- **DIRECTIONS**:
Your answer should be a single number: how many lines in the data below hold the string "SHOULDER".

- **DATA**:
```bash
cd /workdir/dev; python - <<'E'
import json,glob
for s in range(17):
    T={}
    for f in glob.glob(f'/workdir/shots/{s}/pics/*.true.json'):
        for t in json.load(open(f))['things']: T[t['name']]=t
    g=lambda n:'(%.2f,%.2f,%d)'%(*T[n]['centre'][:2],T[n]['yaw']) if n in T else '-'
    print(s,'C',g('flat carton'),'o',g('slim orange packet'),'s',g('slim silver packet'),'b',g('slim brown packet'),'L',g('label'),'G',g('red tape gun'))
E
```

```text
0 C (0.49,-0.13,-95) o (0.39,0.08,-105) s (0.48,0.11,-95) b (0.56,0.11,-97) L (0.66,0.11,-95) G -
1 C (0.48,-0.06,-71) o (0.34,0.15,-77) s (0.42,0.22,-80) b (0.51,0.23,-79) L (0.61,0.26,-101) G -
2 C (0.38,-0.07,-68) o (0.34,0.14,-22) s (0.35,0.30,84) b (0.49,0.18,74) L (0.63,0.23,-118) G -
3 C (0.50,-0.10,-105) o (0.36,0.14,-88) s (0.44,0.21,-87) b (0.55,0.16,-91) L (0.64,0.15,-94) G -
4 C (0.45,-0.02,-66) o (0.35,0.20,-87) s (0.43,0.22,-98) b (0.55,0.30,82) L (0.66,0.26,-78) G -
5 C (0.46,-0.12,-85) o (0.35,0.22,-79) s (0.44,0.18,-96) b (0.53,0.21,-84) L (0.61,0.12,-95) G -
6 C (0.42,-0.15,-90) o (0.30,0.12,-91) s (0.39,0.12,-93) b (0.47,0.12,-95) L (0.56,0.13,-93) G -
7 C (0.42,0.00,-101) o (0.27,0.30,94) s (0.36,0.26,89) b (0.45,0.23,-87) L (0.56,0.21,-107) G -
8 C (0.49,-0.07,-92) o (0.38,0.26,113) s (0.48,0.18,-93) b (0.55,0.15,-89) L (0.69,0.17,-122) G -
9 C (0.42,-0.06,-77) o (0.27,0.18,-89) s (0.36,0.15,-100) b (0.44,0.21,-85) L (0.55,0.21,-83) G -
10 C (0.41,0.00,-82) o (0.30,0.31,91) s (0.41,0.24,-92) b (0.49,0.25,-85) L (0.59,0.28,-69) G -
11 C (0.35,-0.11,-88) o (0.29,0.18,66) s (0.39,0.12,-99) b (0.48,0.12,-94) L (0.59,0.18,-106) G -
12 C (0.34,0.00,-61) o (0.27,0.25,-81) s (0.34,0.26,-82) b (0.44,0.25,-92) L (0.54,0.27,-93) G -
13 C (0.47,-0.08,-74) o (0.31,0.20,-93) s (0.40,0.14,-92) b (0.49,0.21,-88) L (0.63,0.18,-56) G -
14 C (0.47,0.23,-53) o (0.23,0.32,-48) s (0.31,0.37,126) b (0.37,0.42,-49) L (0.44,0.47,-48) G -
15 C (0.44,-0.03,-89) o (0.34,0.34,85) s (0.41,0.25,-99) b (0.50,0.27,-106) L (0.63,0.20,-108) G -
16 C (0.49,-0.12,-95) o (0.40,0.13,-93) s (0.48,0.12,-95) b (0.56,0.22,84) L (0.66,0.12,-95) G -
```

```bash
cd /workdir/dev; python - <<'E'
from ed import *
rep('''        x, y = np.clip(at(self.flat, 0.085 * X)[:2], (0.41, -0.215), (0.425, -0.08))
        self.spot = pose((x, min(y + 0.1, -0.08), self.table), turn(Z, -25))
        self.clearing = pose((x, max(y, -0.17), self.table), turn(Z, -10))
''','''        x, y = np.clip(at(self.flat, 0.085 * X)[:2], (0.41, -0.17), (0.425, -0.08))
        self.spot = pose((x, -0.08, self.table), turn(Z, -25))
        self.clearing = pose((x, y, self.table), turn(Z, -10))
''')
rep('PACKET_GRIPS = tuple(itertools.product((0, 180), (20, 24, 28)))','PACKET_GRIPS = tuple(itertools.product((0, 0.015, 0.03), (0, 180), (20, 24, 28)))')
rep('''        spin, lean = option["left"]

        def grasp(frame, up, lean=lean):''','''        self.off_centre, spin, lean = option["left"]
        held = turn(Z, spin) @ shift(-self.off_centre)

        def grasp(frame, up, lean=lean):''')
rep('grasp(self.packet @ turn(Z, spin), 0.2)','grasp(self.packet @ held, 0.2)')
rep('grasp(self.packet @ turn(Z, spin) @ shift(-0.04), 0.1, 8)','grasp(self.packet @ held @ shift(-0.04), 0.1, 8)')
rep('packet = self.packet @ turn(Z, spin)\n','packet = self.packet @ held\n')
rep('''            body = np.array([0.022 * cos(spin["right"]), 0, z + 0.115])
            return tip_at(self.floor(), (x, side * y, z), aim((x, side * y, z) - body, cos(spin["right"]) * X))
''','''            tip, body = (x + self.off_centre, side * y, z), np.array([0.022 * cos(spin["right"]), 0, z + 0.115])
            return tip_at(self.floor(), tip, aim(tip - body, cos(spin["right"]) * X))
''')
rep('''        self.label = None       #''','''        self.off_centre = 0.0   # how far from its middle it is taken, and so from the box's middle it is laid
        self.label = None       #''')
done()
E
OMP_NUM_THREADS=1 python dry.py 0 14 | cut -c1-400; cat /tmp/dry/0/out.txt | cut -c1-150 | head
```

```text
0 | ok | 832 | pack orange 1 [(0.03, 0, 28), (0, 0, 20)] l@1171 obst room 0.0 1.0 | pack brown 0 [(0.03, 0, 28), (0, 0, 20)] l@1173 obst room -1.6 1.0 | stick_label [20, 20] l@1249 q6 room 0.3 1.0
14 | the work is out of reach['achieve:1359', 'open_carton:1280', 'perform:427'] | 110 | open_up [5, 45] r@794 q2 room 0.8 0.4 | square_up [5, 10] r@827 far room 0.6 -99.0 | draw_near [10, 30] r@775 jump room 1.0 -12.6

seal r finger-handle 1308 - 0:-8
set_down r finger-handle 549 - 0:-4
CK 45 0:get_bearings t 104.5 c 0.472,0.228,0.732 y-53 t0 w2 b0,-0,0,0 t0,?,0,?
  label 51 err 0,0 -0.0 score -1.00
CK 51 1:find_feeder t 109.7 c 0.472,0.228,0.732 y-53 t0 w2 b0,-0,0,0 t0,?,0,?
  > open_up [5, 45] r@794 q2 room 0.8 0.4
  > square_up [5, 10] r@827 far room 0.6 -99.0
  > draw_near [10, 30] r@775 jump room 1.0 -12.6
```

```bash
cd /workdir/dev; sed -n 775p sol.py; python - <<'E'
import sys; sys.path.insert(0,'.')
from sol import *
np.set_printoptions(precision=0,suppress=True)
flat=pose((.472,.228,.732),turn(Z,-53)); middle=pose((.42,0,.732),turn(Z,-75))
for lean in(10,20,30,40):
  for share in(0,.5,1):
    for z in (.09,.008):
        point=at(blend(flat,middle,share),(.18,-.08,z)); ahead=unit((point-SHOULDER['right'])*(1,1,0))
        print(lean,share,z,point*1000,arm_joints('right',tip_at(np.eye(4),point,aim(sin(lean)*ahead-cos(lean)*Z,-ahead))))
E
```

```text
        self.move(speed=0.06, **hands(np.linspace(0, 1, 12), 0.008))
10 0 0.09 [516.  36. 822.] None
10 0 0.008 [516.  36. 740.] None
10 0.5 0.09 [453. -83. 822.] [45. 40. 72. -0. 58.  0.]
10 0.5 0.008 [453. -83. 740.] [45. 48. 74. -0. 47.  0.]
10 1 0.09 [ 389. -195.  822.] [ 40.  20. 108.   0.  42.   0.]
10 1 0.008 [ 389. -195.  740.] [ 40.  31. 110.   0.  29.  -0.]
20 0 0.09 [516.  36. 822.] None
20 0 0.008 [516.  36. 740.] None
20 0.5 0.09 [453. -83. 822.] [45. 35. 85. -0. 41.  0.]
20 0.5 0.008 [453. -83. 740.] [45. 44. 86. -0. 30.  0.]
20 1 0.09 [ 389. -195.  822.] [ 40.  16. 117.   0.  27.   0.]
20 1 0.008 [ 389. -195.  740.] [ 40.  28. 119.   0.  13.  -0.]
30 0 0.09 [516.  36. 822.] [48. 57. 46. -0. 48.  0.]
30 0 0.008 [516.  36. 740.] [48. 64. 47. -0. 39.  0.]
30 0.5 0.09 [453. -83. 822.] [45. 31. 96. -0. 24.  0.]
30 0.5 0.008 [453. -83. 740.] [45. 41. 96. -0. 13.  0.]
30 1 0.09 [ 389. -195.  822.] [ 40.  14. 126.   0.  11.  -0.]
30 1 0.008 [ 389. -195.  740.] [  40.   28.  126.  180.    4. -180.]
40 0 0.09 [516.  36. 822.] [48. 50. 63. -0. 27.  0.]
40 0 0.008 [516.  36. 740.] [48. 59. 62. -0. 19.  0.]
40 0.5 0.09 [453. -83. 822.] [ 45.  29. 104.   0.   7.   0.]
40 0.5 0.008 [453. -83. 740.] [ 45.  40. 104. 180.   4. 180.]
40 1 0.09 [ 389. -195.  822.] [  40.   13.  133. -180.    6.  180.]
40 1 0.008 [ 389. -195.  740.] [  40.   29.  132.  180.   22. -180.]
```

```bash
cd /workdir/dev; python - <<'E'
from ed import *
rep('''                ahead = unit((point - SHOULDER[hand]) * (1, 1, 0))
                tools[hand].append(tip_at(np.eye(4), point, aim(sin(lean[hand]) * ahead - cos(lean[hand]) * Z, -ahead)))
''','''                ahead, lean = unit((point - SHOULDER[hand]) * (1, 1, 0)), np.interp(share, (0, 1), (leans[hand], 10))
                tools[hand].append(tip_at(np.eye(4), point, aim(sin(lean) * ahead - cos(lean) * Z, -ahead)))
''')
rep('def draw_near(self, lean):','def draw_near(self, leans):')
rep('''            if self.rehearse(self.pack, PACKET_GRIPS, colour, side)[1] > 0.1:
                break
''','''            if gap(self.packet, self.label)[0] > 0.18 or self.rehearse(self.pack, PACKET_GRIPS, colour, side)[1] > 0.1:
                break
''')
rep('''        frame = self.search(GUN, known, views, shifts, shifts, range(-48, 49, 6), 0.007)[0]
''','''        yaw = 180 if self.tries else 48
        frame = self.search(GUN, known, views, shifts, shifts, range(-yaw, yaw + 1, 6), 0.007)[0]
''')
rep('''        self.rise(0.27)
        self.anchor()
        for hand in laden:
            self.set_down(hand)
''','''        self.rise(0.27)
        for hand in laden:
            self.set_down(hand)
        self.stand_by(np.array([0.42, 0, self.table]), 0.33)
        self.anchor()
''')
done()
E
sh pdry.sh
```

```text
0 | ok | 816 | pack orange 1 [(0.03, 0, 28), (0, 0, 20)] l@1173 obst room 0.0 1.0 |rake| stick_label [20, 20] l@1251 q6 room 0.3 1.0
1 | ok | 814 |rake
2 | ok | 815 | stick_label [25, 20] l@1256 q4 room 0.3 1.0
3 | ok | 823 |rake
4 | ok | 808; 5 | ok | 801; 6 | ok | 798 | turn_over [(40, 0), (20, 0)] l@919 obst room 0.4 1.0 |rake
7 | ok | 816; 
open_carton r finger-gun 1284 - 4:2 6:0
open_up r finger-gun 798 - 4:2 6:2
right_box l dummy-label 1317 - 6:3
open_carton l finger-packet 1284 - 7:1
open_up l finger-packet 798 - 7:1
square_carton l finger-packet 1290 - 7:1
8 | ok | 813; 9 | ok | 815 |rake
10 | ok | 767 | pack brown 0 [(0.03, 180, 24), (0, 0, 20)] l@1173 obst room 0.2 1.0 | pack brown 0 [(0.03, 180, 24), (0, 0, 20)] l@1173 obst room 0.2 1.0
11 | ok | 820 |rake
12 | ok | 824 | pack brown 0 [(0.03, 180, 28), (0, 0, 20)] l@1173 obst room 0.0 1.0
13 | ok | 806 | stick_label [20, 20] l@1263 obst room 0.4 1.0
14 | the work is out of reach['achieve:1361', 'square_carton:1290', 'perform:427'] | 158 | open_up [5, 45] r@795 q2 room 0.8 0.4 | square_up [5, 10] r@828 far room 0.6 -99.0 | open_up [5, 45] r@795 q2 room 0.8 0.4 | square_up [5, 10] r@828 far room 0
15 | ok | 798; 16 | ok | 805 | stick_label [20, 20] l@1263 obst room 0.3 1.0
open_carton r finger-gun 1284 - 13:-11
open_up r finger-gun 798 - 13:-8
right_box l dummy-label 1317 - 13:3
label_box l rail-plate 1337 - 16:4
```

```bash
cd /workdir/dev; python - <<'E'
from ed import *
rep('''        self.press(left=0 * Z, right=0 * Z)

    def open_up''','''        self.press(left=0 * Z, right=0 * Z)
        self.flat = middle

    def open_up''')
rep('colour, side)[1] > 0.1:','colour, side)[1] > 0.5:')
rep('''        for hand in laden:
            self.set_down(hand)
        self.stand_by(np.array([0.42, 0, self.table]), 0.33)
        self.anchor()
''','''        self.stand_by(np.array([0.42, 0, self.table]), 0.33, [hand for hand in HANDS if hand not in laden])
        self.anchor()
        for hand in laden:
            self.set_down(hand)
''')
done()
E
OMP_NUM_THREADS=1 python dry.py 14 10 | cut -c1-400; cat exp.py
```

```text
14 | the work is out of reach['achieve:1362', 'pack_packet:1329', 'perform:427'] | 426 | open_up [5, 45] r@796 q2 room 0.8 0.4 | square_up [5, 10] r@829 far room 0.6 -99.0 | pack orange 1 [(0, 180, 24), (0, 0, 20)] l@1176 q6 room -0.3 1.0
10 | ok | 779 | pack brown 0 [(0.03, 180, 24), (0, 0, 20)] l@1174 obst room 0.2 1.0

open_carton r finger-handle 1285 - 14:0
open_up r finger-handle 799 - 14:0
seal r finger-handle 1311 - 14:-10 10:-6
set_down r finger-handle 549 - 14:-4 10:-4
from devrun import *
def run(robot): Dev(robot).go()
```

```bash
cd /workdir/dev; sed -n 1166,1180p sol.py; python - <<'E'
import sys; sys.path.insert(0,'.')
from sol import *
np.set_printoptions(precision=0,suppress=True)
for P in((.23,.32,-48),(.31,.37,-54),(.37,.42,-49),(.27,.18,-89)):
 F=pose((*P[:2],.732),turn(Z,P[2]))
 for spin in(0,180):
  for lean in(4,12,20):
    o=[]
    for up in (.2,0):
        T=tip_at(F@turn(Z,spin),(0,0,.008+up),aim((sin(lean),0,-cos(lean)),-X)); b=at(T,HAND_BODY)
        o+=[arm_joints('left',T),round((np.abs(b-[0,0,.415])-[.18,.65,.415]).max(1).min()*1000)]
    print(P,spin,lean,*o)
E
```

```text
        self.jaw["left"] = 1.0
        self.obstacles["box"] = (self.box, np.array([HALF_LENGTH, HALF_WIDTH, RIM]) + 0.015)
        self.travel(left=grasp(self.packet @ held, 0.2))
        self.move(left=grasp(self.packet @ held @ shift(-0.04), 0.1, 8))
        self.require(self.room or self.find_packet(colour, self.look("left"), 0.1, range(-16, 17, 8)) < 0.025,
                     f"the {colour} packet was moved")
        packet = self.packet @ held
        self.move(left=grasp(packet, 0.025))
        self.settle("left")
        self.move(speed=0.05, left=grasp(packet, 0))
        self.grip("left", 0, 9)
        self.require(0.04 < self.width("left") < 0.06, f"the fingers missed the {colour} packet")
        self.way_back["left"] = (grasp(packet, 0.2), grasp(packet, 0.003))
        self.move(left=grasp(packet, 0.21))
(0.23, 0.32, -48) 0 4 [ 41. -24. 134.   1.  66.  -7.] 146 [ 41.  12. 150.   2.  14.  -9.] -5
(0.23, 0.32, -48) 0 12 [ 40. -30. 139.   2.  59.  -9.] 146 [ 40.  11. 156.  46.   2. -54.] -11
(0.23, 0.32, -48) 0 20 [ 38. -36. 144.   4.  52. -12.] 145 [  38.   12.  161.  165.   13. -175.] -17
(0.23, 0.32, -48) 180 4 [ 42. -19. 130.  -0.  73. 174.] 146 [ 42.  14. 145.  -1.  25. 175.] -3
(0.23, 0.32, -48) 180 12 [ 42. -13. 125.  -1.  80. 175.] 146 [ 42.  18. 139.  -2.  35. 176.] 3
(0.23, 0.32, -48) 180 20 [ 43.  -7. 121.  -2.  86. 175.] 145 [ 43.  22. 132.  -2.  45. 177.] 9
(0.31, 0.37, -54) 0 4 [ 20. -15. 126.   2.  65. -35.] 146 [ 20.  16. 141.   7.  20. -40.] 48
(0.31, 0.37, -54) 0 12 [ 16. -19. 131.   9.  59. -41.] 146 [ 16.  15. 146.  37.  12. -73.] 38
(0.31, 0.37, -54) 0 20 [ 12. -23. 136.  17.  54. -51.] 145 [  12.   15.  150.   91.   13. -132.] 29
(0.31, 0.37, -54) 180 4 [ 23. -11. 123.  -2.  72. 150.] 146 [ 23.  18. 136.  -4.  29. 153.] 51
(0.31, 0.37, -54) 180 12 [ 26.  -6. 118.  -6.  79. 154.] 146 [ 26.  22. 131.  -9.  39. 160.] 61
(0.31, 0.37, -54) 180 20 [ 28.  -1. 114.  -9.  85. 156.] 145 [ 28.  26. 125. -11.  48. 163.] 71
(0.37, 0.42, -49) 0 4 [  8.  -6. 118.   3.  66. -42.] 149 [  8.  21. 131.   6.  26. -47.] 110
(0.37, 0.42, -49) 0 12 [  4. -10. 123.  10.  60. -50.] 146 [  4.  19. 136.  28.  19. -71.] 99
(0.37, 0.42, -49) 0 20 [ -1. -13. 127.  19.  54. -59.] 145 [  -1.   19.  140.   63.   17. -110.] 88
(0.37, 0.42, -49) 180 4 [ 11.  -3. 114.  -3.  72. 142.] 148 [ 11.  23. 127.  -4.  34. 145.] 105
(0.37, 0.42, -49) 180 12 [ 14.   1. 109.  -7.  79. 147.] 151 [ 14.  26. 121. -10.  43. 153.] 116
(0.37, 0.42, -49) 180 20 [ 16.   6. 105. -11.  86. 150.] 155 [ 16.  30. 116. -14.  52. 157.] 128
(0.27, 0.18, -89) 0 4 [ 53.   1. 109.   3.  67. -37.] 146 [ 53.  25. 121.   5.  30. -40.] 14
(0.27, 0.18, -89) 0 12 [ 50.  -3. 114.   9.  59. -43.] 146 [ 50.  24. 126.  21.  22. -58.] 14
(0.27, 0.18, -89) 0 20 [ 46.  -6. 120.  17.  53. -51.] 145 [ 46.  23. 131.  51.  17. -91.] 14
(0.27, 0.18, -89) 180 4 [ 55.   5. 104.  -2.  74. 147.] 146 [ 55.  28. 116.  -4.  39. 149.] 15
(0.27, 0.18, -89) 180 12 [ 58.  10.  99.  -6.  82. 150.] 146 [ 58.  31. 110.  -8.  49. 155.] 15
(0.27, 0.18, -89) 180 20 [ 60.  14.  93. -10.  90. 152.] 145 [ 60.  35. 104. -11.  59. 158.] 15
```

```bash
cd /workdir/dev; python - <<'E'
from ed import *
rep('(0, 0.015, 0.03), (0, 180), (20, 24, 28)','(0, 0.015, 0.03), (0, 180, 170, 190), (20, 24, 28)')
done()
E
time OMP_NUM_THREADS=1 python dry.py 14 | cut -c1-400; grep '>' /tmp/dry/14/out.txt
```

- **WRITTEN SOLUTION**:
3